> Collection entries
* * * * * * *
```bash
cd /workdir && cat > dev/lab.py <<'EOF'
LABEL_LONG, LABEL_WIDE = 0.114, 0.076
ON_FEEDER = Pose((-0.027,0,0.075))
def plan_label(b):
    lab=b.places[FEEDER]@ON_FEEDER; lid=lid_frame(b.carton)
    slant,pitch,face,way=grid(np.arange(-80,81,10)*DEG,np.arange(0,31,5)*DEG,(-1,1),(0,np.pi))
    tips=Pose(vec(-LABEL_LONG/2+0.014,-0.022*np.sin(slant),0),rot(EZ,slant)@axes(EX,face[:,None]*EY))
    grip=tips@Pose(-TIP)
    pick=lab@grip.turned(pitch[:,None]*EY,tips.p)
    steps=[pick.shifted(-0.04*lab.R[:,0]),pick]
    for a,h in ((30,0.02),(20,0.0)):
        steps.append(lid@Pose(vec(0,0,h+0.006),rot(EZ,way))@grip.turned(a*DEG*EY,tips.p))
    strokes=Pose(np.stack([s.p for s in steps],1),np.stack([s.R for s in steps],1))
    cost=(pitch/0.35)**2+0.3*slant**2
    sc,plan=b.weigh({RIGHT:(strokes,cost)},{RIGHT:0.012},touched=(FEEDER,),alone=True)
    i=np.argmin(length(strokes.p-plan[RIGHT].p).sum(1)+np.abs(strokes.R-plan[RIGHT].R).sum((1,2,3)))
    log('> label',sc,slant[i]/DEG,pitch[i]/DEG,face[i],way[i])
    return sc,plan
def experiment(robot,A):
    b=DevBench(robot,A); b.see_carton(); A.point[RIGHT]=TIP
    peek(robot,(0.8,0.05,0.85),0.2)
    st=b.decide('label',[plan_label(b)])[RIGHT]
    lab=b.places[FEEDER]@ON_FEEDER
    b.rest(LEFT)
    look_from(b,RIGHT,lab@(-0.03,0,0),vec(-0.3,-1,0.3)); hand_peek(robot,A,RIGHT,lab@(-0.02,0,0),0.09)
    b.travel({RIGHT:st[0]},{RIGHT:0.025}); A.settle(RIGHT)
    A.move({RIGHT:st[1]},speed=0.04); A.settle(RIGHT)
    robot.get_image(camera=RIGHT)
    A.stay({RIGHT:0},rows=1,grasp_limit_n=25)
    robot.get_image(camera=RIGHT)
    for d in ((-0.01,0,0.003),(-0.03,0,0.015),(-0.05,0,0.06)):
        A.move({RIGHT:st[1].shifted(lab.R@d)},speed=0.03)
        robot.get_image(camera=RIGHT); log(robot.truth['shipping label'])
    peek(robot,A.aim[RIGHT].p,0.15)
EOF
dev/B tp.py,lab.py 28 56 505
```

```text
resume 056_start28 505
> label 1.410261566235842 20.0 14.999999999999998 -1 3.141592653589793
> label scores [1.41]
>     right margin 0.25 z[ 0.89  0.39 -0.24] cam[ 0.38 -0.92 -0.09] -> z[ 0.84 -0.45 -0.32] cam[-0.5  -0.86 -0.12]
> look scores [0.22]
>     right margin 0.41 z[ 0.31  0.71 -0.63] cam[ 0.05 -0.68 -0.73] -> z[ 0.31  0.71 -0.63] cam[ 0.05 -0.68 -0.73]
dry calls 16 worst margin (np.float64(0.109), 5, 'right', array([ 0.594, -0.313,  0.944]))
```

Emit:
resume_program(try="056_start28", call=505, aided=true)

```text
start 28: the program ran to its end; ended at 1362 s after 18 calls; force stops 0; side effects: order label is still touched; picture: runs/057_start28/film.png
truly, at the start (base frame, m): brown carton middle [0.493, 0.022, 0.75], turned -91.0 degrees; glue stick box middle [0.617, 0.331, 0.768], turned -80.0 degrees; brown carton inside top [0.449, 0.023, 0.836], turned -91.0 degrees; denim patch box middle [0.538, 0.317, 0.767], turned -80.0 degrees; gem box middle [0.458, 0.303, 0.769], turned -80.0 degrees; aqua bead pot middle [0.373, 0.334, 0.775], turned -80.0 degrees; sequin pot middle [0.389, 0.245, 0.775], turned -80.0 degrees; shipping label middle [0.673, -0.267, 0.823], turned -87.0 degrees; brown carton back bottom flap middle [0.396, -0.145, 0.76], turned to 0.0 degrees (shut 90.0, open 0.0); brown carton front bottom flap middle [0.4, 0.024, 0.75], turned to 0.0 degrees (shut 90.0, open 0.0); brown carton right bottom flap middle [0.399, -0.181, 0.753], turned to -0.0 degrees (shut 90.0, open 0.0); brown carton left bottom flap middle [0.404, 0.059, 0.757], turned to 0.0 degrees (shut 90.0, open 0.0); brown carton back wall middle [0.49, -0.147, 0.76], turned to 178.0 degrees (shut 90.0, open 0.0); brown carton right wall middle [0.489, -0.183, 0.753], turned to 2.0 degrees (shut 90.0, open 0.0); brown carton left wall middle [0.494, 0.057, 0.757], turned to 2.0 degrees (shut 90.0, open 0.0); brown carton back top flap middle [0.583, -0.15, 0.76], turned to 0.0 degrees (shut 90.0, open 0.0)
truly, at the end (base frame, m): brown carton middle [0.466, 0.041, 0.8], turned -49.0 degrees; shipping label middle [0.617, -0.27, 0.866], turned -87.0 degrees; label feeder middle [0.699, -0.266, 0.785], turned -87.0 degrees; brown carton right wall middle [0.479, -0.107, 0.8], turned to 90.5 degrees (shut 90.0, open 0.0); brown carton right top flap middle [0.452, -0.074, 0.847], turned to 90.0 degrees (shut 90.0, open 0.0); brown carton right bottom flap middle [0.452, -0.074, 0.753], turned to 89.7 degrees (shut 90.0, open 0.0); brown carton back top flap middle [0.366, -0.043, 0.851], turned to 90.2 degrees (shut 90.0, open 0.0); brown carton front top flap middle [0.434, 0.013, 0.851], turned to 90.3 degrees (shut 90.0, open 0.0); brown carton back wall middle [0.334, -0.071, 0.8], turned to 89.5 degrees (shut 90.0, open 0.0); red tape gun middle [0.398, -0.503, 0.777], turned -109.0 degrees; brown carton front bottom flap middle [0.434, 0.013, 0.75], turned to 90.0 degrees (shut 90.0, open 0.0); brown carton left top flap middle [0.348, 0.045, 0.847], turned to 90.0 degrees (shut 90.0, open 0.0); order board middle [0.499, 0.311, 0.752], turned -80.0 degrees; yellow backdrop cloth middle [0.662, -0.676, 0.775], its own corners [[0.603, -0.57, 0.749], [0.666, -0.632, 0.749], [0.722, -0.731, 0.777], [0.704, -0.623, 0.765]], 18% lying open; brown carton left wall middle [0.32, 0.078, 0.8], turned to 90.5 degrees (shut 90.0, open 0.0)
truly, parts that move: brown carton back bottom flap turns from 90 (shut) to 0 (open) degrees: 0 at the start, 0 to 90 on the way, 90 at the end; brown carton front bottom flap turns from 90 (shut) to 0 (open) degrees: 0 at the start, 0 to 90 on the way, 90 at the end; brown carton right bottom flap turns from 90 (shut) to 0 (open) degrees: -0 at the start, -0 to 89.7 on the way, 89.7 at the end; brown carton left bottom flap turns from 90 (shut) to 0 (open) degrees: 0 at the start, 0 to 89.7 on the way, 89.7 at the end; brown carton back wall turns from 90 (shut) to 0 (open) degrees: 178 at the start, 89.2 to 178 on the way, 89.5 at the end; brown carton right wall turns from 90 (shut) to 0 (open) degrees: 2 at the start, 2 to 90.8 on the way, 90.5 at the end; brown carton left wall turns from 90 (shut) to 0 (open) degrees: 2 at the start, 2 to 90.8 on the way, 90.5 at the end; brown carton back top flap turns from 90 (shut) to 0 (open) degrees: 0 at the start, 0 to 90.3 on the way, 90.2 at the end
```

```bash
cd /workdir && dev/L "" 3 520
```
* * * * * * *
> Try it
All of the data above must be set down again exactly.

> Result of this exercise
```bash
cd /workdir && cat > dev/lab.py <<'EOF'
LABEL_LONG, LABEL_WIDE = 0.114, 0.076
ON_FEEDER = Pose((-0.027,0,0.075))
def plan_label(b):
    lab=b.places[FEEDER]@ON_FEEDER; lid=lid_frame(b.carton)
    slant,pitch,face,way=grid(np.arange(-80,81,10)*DEG,np.arange(0,31,5)*DEG,(-1,1),(0,np.pi))
    tips=Pose(vec(-LABEL_LONG/2+0.014,-0.022*np.sin(slant),0),rot(EZ,slant)@axes(EX,face[:,None]*EY))
    grip=tips@Pose(-TIP)
    pick=lab@grip.turned(pitch[:,None]*EY,tips.p)
    steps=[pick.shifted(-0.04*lab.R[:,0]),pick]
    for a,h in ((30,0.02),(20,0.0)):
        steps.append(lid@Pose(vec(0,0,h+0.006),rot(EZ,way))@grip.turned(a*DEG*EY,tips.p))
    strokes=Pose(np.stack([s.p for s in steps],1),np.stack([s.R for s in steps],1))
    cost=(pitch/0.35)**2+0.3*slant**2
    sc,plan=b.weigh({RIGHT:(strokes,cost)},{RIGHT:0.012},touched=(FEEDER,),alone=True)
    i=np.argmin(length(strokes.p-plan[RIGHT].p).sum(1)+np.abs(strokes.R-plan[RIGHT].R).sum((1,2,3)))
    log('> label',sc,slant[i]/DEG,pitch[i]/DEG,face[i],way[i])
    return sc,plan
def experiment(robot,A):
    b=DevBench(robot,A); b.see_carton(); A.point[RIGHT]=TIP
    peek(robot,(0.8,0.05,0.85),0.2)
    st=b.decide('label',[plan_label(b)])[RIGHT]
    lab=b.places[FEEDER]@ON_FEEDER
    b.rest(LEFT)
    look_from(b,RIGHT,lab@(-0.03,0,0),vec(-0.3,-1,0.3)); hand_peek(robot,A,RIGHT,lab@(-0.02,0,0),0.09)
    b.travel({RIGHT:st[0]},{RIGHT:0.025}); A.settle(RIGHT)
    A.move({RIGHT:st[1]},speed=0.04); A.settle(RIGHT)
    robot.get_image(camera=RIGHT)
    A.stay({RIGHT:0},rows=1,grasp_limit_n=25)
    robot.get_image(camera=RIGHT)
    for d in ((-0.01,0,0.003),(-0.03,0,0.015),(-0.05,0,0.06)):
        A.move({RIGHT:st[1].shifted(lab.R@d)},speed=0.03)
        robot.get_image(camera=RIGHT); log(robot.truth['shipping label'])
    peek(robot,A.aim[RIGHT].p,0.15)
EOF
dev/B tp.py,lab.py 28 56 505
```

```text
resume 056_start28 505
> label 1.410261566235842 20.0 14.999999999999998 -1 3.141592653589793
> label scores [1.41]
>     right margin 0.25 z[ 0.89  0.39 -0.24] cam[ 0.38 -0.92 -0.09] -> z[ 0.84 -0.45 -0.32] cam[-0.5  -0.86 -0.12]
> look scores [0.22]
>     right margin 0.41 z[ 0.31  0.71 -0.63] cam[ 0.05 -0.68 -0.73] -> z[ 0.31  0.71 -0.63] cam[ 0.05 -0.68 -0.73]
dry calls 16 worst margin (np.float64(0.109), 5, 'right', array([ 0.594, -0.313,  0.944]))
```

Emit:
resume_program(try="056_start28", call=505, aided=true)

```text
start 28: the program ran to its end; ended at 1362 s after 18 calls; force stops 0; side effects: order label is still touched; picture: runs/057_start28/film.png
truly, at the start (base frame, m): brown carton middle [0.493, 0.022, 0.75], turned -91.0 degrees; glue stick box middle [0.617, 0.331, 0.768], turned -80.0 degrees; brown carton inside top [0.449, 0.023, 0.836], turned -91.0 degrees; denim patch box middle [0.538, 0.317, 0.767], turned -80.0 degrees; gem box middle [0.458, 0.303, 0.769], turned -80.0 degrees; aqua bead pot middle [0.373, 0.334, 0.775], turned -80.0 degrees; sequin pot middle [0.389, 0.245, 0.775], turned -80.0 degrees; shipping label middle [0.673, -0.267, 0.823], turned -87.0 degrees; brown carton back bottom flap middle [0.396, -0.145, 0.76], turned to 0.0 degrees (shut 90.0, open 0.0); brown carton front bottom flap middle [0.4, 0.024, 0.75], turned to 0.0 degrees (shut 90.0, open 0.0); brown carton right bottom flap middle [0.399, -0.181, 0.753], turned to -0.0 degrees (shut 90.0, open 0.0); brown carton left bottom flap middle [0.404, 0.059, 0.757], turned to 0.0 degrees (shut 90.0, open 0.0); brown carton back wall middle [0.49, -0.147, 0.76], turned to 178.0 degrees (shut 90.0, open 0.0); brown carton right wall middle [0.489, -0.183, 0.753], turned to 2.0 degrees (shut 90.0, open 0.0); brown carton left wall middle [0.494, 0.057, 0.757], turned to 2.0 degrees (shut 90.0, open 0.0); brown carton back top flap middle [0.583, -0.15, 0.76], turned to 0.0 degrees (shut 90.0, open 0.0)
truly, at the end (base frame, m): brown carton middle [0.466, 0.041, 0.8], turned -49.0 degrees; shipping label middle [0.617, -0.27, 0.866], turned -87.0 degrees; label feeder middle [0.699, -0.266, 0.785], turned -87.0 degrees; brown carton right wall middle [0.479, -0.107, 0.8], turned to 90.5 degrees (shut 90.0, open 0.0); brown carton right top flap middle [0.452, -0.074, 0.847], turned to 90.0 degrees (shut 90.0, open 0.0); brown carton right bottom flap middle [0.452, -0.074, 0.753], turned to 89.7 degrees (shut 90.0, open 0.0); brown carton back top flap middle [0.366, -0.043, 0.851], turned to 90.2 degrees (shut 90.0, open 0.0); brown carton front top flap middle [0.434, 0.013, 0.851], turned to 90.3 degrees (shut 90.0, open 0.0); brown carton back wall middle [0.334, -0.071, 0.8], turned to 89.5 degrees (shut 90.0, open 0.0); red tape gun middle [0.398, -0.503, 0.777], turned -109.0 degrees; brown carton front bottom flap middle [0.434, 0.013, 0.75], turned to 90.0 degrees (shut 90.0, open 0.0); brown carton left top flap middle [0.348, 0.045, 0.847], turned to 90.0 degrees (shut 90.0, open 0.0); order board middle [0.499, 0.311, 0.752], turned -80.0 degrees; yellow backdrop cloth middle [0.662, -0.676, 0.775], its own corners [[0.603, -0.57, 0.749], [0.666, -0.632, 0.749], [0.722, -0.731, 0.777], [0.704, -0.623, 0.765]], 18% lying open; brown carton left wall middle [0.32, 0.078, 0.8], turned to 90.5 degrees (shut 90.0, open 0.0)
truly, parts that move: brown carton back bottom flap turns from 90 (shut) to 0 (open) degrees: 0 at the start, 0 to 90 on the way, 90 at the end; brown carton front bottom flap turns from 90 (shut) to 0 (open) degrees: 0 at the start, 0 to 90 on the way, 90 at the end; brown carton right bottom flap turns from 90 (shut) to 0 (open) degrees: -0 at the start, -0 to 89.7 on the way, 89.7 at the end; brown carton left bottom flap turns from 90 (shut) to 0 (open) degrees: 0 at the start, 0 to 89.7 on the way, 89.7 at the end; brown carton back wall turns from 90 (shut) to 0 (open) degrees: 178 at the start, 89.2 to 178 on the way, 89.5 at the end; brown carton right wall turns from 90 (shut) to 0 (open) degrees: 2 at the start, 2 to 90.8 on the way, 90.5 at the end; brown carton left wall turns from 90 (shut) to 0 (open) degrees: 2 at the start, 2 to 90.8 on the way, 90.5 at the end; brown carton back top flap turns from 90 (shut) to 0 (open) degrees: 0 at the start, 0 to 90.3 on the way, 90.2 at the end
```

```bash
cd /workdir && dev/L "" 3 520
```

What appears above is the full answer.